7. The method for automatic ICD-10 encoding of clinical diagnostic text according to claim 5, characterized in that, It also includes preparing a set of alternative matches containing text of ICD-10 disease classification names; When it is determined that there is no clinically diagnosed text with a manually assigned ICD-10 code in the preferred matching set based on the matching prediction probability, the clinically diagnosed text to be coded after cleaning is matched with the ICD-10 disease classification name text in the alternative matching set. That is, each clinically diagnosed text with a manually assigned ICD-10 code is replaced with the ICD-10 disease classification name text, and step 3 is executed until the clinically diagnosed text to be coded is completely matched with all the ICD-10 disease classification name texts in the alternative matching set. If it is determined that there is a matching ICD-10 disease classification name text based on the matching prediction probability, the ICD-10 code corresponding to the matching ICD-10 disease classification name text is used as the ICD-10 code for the clinically diagnosed text to be coded.

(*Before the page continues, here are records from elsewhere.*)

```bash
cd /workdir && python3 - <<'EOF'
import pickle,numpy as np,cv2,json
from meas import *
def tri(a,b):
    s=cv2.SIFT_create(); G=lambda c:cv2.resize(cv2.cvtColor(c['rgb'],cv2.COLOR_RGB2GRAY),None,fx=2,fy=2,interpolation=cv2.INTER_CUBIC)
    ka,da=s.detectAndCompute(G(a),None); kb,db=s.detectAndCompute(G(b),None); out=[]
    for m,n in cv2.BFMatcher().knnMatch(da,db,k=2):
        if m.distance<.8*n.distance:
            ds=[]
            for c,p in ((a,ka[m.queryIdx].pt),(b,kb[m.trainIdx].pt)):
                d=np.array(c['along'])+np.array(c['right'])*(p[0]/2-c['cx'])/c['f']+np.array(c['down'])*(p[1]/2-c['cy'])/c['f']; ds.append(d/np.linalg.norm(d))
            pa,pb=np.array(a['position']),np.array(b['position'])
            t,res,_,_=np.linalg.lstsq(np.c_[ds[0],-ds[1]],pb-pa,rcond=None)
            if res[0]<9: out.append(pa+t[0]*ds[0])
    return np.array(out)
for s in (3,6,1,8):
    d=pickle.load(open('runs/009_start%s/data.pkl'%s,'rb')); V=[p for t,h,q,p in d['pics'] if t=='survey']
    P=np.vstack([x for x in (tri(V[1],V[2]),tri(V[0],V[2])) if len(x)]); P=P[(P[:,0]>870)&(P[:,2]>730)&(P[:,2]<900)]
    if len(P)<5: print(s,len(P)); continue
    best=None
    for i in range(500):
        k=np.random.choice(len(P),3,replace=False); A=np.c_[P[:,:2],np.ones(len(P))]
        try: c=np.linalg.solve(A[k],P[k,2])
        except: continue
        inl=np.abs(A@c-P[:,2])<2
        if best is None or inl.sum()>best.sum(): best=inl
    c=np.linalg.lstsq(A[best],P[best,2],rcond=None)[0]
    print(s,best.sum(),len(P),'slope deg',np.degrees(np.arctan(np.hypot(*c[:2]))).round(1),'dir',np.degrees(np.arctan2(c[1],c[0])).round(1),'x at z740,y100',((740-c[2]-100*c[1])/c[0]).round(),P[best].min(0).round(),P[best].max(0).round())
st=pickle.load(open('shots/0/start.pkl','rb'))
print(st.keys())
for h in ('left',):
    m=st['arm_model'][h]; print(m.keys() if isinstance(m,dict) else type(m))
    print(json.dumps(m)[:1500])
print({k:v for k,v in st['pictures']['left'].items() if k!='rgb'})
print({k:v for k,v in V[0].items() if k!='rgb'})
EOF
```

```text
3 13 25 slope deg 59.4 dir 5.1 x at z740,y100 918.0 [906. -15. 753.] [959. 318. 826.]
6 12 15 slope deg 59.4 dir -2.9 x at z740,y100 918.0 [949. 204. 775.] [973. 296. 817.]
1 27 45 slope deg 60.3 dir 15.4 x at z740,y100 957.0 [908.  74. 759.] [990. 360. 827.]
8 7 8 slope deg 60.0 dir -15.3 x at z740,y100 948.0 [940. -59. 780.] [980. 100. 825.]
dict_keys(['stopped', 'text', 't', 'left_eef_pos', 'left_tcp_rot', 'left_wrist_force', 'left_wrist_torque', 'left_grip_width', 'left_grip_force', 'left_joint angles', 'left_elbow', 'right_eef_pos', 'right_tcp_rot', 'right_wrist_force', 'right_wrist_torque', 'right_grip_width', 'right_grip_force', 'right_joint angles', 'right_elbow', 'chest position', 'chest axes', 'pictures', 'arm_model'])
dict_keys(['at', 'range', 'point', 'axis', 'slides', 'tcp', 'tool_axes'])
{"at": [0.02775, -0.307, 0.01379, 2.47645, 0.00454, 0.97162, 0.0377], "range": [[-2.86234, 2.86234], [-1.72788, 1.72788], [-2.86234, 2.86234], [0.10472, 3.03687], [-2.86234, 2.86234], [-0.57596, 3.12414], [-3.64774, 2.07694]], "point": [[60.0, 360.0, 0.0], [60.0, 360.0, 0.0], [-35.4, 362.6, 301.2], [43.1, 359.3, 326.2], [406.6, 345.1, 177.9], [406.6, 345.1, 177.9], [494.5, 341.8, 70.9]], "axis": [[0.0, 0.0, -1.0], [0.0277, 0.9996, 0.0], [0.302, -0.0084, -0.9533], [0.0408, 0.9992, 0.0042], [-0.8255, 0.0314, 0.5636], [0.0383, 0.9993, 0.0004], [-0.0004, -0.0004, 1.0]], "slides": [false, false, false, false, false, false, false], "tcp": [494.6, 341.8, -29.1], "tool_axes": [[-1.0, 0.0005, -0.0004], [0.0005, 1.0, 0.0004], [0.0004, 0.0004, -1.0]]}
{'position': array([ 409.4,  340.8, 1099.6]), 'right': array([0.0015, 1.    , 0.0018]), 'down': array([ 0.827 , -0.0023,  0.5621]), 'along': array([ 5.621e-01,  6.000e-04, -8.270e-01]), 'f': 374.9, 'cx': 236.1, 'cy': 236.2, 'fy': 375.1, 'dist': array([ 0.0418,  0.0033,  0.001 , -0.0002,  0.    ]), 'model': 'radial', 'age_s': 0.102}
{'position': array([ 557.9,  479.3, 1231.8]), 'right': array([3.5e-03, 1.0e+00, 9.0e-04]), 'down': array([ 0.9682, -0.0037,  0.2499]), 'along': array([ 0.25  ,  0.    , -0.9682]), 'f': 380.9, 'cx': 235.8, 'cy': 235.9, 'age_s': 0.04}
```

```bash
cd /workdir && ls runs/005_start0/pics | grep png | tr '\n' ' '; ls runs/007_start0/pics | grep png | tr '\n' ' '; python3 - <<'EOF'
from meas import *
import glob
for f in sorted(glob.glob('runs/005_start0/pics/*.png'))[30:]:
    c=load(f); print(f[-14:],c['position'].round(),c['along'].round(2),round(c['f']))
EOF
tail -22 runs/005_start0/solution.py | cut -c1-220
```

8. The method for automatic ICD-10 encoding of clinical diagnostic text according to claim 5, characterized in that, Cleaning the clinically diagnosed text includes: unifying text delimiters, removing text numbers, removing meaningless characters, standardizing common expressions, and screening for typos. Among them, unifying text delimiters means using rules to process the diverse text delimiters in the text, including: ";", ",", ".", "?", "、", "\", " ", "|"; removing text numbers means removing the diverse codes in the text, including "1", "一", "①", "Ⅰ"; removing meaningless characters includes English letters, special symbols, and dates; standardizing common expressions means automatically replacing some non-standard characters with the disease diagnosis synonyms extracted from commonly used medical terms, various versions of ICD-10, MedDRA, redirect data from Wikipedia and Baidu Encyclopedia, and manually reviewed; screening for typos uses FASPell to solve Chinese spelling errors, and a deep denoising encoder based on BERT and a decoder based on confidence-phonetic and glyph similarity are trained.